Aedes clelandi

Scientific classification
- Kingdom: Animalia
- Phylum: Arthropoda
- Class: Insecta
- Order: Diptera
- Family: Culicidae
- Genus: Aedes
- Subgenus: Ochlerotatus
- Species: A. clelandi
- Binomial name: Aedes clelandi (Taylor, 1914)

= Aedes clelandi =

- Genus: Aedes
- Species: clelandi
- Authority: (Taylor, 1914)

Species of mosquito

Aedes clelandi is a moderately sized species of mosquito in the genus Aedes. Larvae are found in open fresh clear water without vegetation, pools with grass and algae, and flooded rabbit burrows. Adults are known to bite humans during the day, generally between April and October. It is found in Western Australia and Flinders Island.

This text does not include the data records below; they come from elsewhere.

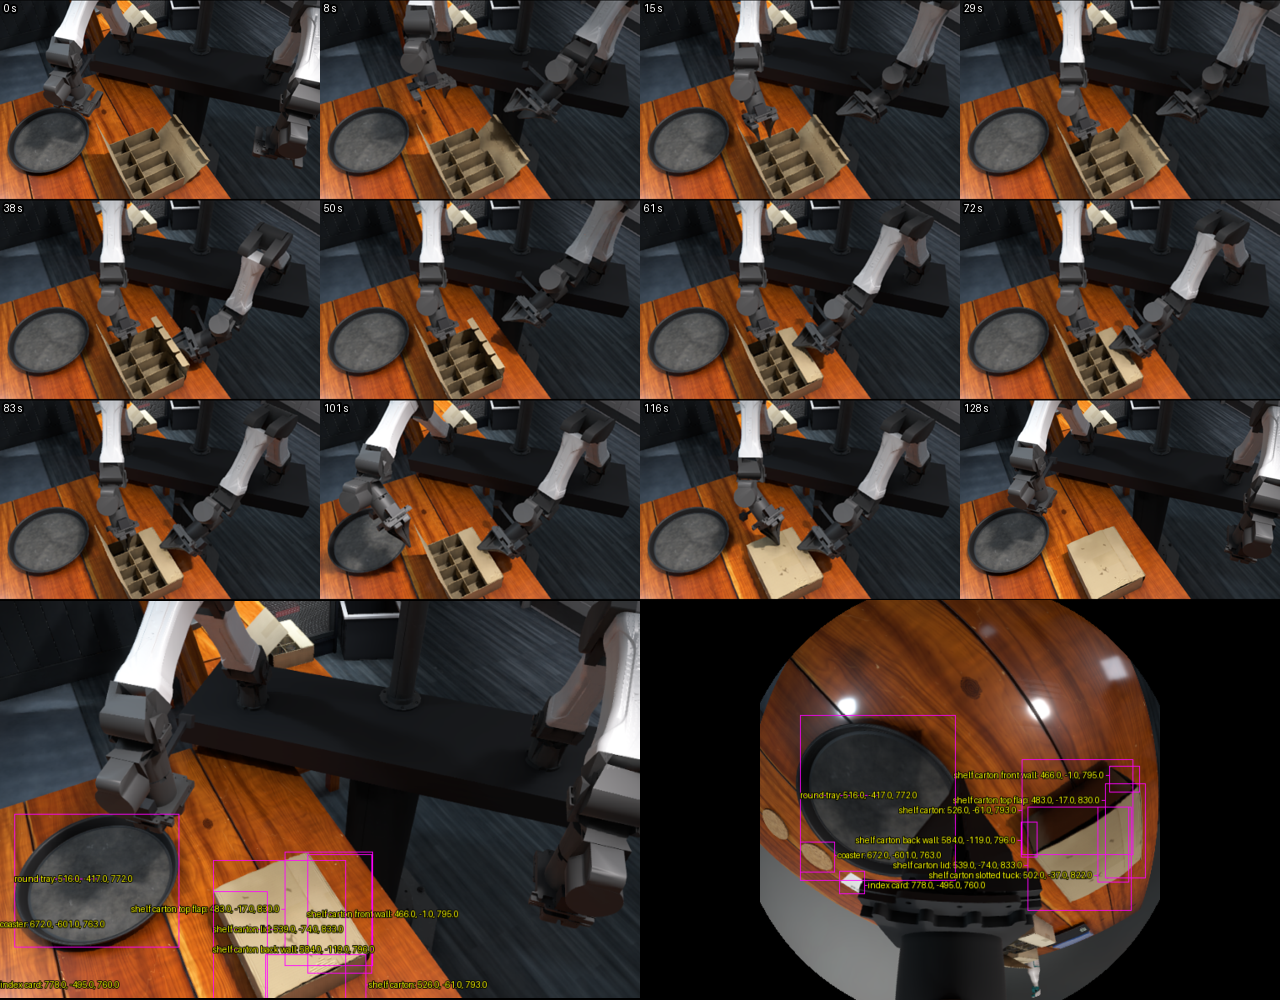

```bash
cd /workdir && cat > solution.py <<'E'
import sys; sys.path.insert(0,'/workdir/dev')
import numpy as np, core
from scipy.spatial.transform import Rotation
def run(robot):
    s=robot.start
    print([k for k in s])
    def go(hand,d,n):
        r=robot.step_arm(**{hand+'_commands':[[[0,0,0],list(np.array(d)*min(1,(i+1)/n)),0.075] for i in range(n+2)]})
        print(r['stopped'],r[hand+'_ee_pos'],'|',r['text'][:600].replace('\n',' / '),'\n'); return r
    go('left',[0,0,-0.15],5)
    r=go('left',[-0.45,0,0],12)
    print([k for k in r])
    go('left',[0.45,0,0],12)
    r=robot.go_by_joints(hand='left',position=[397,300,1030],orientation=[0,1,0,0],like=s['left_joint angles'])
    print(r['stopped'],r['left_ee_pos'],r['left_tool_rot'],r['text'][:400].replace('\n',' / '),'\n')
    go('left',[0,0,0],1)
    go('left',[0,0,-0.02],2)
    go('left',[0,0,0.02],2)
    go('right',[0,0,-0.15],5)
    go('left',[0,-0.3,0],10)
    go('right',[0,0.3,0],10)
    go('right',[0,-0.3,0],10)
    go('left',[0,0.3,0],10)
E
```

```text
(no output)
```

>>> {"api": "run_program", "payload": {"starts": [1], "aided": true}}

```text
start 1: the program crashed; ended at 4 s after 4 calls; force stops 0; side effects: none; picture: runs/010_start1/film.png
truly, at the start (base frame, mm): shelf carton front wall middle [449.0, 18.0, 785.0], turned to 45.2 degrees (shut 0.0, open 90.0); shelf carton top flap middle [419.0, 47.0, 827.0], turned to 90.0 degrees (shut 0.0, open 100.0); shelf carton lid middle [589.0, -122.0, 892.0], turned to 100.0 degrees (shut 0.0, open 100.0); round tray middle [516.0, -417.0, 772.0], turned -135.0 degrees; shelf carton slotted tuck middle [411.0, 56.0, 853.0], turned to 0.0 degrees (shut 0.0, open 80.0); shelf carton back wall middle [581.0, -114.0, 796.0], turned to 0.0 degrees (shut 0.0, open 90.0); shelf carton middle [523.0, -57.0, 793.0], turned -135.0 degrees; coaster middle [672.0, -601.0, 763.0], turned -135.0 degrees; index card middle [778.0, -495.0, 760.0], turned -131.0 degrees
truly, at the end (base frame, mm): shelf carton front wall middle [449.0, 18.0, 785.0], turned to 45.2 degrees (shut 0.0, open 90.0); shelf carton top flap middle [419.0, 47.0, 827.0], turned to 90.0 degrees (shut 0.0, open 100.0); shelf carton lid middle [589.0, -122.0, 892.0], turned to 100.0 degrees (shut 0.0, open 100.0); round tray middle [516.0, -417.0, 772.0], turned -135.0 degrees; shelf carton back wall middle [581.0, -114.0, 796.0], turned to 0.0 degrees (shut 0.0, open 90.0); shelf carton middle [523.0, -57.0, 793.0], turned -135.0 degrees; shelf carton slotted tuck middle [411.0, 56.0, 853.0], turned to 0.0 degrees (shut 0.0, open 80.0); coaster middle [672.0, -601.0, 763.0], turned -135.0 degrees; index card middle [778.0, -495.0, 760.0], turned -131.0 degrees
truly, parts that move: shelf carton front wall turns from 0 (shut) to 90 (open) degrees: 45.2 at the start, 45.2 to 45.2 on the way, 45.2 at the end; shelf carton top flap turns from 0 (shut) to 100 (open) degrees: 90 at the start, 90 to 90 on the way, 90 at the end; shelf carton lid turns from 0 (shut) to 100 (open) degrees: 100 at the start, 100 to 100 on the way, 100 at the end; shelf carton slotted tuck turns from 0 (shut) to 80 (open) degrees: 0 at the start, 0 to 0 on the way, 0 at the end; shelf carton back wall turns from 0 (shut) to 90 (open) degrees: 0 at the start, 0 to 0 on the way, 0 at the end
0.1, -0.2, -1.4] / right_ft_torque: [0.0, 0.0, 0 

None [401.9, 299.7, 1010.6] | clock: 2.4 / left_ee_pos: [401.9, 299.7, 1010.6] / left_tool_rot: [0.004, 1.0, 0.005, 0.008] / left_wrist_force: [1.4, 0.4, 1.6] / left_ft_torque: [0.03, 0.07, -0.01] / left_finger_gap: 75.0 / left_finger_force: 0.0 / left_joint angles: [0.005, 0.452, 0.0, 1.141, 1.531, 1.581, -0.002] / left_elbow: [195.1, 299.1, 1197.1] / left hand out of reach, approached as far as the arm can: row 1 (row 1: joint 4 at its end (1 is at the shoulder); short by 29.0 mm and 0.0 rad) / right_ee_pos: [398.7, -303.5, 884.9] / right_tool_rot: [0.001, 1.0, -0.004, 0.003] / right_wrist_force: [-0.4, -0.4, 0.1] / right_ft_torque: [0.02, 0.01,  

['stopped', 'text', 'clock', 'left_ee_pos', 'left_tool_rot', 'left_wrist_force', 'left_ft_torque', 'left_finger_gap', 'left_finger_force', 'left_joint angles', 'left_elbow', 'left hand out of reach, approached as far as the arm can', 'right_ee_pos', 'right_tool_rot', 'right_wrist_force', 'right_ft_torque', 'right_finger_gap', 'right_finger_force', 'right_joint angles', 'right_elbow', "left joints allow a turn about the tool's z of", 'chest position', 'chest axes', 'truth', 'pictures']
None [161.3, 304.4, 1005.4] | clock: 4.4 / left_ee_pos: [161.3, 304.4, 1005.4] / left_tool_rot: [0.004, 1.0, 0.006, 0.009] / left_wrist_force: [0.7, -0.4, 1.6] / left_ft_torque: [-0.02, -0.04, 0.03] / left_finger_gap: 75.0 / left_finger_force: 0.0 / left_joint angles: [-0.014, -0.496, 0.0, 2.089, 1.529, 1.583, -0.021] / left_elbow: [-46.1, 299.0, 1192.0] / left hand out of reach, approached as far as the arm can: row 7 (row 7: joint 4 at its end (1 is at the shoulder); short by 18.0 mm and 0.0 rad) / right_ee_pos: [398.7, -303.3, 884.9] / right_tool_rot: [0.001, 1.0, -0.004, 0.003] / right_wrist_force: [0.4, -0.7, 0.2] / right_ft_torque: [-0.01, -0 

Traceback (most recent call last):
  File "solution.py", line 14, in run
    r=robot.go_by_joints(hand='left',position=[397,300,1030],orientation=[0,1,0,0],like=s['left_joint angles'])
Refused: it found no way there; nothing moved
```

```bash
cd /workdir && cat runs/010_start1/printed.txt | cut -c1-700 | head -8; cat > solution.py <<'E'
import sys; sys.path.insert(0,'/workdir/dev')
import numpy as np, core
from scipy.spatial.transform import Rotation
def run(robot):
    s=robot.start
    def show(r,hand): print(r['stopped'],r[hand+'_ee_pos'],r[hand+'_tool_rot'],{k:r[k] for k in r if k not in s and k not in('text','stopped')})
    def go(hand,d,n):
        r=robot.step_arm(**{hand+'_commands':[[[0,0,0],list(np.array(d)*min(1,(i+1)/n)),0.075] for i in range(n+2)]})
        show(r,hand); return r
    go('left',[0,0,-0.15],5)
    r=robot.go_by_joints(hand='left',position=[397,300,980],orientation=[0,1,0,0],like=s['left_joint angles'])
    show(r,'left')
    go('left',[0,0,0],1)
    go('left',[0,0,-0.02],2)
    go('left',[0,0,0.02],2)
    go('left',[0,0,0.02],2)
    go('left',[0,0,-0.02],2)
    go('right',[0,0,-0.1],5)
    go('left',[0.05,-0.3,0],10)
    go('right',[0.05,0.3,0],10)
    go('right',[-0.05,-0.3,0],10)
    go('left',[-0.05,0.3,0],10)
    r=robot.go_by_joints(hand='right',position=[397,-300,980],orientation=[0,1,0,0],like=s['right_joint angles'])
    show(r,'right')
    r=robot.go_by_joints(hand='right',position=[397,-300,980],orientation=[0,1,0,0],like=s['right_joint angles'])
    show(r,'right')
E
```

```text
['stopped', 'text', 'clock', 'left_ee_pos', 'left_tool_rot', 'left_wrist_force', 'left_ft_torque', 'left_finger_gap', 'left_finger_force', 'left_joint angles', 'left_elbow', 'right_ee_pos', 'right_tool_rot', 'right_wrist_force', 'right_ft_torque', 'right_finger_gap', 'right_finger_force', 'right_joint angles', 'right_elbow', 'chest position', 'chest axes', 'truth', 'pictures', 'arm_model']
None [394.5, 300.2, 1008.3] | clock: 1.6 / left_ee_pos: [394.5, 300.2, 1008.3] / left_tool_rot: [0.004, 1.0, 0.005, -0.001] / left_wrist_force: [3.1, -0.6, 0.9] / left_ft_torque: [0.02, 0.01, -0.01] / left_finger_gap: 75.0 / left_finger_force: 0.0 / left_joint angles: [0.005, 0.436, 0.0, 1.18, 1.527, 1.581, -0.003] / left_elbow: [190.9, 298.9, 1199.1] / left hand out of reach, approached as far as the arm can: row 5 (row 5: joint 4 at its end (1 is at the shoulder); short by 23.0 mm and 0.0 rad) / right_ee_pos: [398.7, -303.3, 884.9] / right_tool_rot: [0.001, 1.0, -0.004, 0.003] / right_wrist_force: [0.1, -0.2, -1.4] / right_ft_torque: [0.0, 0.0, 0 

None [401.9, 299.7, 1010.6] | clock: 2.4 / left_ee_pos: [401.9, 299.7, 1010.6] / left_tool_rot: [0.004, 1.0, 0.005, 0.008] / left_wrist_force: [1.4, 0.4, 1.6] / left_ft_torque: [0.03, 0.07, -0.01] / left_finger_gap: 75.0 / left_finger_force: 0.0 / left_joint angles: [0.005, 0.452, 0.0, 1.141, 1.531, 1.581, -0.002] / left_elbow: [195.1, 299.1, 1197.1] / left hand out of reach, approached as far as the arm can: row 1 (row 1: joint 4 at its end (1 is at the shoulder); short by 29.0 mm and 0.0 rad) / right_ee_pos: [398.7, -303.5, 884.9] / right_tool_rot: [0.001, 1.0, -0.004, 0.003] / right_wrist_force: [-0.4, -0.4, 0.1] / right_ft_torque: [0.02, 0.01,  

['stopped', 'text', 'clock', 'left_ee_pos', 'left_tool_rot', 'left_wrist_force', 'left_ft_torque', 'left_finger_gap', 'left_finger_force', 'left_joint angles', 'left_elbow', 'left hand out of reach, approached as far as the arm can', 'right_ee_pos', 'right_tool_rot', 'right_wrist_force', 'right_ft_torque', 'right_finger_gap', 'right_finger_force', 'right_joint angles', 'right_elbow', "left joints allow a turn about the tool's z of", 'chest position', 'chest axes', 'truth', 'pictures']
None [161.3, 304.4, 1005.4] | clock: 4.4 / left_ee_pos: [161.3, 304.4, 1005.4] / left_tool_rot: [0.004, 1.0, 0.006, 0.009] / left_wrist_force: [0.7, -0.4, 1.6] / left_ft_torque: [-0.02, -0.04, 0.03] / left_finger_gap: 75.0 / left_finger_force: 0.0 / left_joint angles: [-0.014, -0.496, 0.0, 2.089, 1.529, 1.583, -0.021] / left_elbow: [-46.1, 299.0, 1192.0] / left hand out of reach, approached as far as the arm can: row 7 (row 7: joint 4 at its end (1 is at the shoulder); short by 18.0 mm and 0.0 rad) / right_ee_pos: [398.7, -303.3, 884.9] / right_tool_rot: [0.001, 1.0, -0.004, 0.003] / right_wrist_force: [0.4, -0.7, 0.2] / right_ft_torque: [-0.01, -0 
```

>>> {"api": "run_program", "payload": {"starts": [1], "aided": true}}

A. clelandi is regarded as an unlikely vector of myxomatosis.

== Description ==
The head is black and has yellow and white scales dorsally. While the thorax is clothed with narrow golden scales, it is described to be a bright chestnut brown and a pale red-brown integument on the scutum. The abdomen is covered by violet-black scales with white basal banding. Similarly, the legs are black scaled with white banding. Overall, the mosquito is 6-6.5mm in length.